Intel (NASDAQ:INTC) is widely known to have slipped from its traditional tick-tock product release cadence. For those of you unfamiliar with tick tock, the idea is that each year, Intel releases either a fundamentally new processor design on a proven manufacturing technology or brings a familiar design to a brand new manufacturing technology.
This has proven a very effective means of managing risk for the world's largest chipmaker by revenue, but as of late Intel has fallen off of that traditional schedule. It seems that with its 2015 "tock" product, Intel is trying to get back on this cadence.

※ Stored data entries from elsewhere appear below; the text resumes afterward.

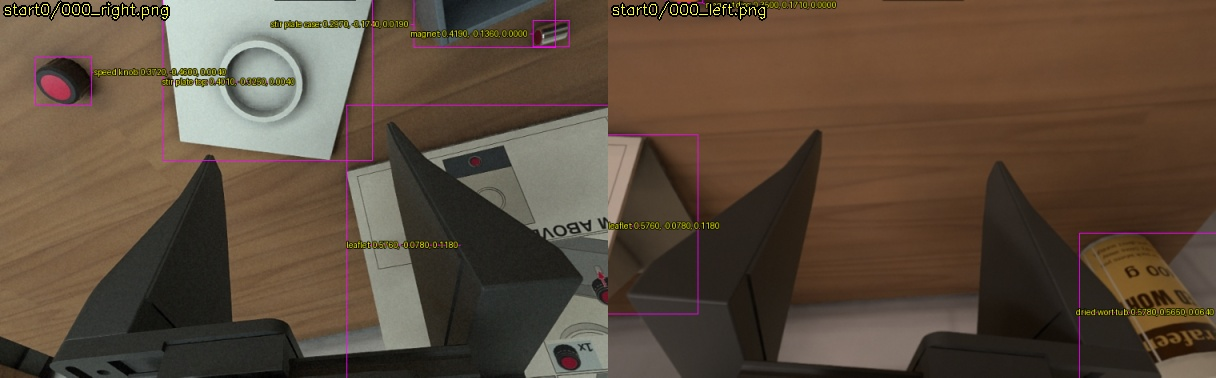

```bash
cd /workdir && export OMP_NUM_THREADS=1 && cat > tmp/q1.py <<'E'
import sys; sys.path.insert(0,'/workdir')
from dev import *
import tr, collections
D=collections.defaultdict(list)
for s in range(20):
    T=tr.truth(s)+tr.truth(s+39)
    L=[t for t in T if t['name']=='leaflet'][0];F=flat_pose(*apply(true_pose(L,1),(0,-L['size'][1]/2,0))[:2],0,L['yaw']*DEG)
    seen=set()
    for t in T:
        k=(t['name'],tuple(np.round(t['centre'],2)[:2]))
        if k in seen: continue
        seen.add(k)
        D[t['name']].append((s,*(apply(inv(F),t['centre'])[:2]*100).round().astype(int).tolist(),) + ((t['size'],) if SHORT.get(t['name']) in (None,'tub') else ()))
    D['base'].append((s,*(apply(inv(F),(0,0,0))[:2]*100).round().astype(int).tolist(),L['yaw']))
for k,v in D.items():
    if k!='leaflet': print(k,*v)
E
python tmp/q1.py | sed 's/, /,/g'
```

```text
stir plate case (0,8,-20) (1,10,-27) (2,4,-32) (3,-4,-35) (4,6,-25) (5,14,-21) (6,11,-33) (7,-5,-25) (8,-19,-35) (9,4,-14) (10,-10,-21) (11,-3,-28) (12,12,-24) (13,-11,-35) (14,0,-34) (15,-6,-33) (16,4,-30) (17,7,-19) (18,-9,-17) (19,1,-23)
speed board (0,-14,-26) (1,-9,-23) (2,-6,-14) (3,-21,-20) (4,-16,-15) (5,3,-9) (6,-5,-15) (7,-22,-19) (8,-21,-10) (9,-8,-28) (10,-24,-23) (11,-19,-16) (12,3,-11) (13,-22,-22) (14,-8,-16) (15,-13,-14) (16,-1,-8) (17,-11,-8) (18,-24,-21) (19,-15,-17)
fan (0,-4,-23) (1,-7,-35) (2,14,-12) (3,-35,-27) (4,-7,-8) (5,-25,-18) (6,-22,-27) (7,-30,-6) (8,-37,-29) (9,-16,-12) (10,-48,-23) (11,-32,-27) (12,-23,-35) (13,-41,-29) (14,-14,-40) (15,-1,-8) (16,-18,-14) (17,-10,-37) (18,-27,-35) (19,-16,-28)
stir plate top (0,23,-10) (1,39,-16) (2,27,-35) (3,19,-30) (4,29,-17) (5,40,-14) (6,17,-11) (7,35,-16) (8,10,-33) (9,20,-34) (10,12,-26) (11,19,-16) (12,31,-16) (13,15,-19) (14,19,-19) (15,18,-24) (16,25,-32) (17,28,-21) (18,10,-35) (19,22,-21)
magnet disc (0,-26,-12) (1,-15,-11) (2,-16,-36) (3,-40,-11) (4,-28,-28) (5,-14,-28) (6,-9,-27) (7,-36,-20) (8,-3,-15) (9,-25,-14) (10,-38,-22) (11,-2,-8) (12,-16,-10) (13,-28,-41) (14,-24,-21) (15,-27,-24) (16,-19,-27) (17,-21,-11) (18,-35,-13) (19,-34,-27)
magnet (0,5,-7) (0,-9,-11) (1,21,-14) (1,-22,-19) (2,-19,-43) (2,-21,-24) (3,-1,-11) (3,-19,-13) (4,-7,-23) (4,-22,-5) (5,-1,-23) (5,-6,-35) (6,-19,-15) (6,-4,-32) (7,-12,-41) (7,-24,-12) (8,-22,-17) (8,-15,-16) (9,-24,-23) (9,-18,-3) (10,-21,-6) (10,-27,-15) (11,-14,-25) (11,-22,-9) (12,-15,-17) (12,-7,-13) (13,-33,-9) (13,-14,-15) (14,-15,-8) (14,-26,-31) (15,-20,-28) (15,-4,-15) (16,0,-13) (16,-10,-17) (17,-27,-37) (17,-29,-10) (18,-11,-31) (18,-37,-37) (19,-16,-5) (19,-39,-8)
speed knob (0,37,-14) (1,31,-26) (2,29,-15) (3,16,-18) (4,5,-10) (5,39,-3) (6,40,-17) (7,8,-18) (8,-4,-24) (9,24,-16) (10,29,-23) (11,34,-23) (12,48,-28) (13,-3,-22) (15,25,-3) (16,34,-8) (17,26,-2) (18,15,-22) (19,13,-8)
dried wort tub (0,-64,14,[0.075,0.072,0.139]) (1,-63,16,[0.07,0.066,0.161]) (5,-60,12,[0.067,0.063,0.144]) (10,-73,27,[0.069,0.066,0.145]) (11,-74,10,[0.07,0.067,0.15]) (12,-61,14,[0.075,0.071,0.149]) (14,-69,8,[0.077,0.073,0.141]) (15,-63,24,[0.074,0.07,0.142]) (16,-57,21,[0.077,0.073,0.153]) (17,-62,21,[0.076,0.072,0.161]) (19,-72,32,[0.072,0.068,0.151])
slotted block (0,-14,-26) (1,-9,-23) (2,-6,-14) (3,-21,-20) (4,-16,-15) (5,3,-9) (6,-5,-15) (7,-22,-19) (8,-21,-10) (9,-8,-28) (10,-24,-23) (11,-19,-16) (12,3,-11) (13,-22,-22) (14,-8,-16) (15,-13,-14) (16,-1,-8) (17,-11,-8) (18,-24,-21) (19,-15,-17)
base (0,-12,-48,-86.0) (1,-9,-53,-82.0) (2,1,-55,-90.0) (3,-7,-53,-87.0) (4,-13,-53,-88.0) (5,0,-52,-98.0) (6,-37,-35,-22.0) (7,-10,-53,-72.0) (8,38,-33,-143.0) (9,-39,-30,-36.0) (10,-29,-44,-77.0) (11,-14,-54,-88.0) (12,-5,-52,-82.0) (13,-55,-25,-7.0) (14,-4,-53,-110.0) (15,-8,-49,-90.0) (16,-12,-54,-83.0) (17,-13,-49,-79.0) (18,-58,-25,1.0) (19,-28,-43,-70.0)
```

The historical pattern explained
Here's a recap of Intel's recent processor launches:
- Jan. 7, 2010: Intel launches the 32-nanometer shrink of Nehalem known as Westmere.
- Jan. 3, 2011: Intel launches Sandy Bridge, the first new architecture on the 32-nanometer node.
- April 29, 2012: Intel launches a 22-nanometer shrink of Sandy Bridge known as Ivy Bridge (note that high volume manufacturing began in the third quarter of 2011).
- June 4, 2013: Intel launches the first ground up design on 22-nanometers known as Haswell.
- September/October, 2014: Intel is set to launch the 14-nanometer shrink of Haswell known as Broadwell.
The move from Westmere to Sandy Bridge was flawless, but there was a slight hiccup in the transition from Sandy Bridge to Ivy Bridge, and then another in shifting from Ivy Bridge to Haswell. It is unclear if the Ivy Bridge and Haswell slips were due to technical issues or simply inventory management or demand problems.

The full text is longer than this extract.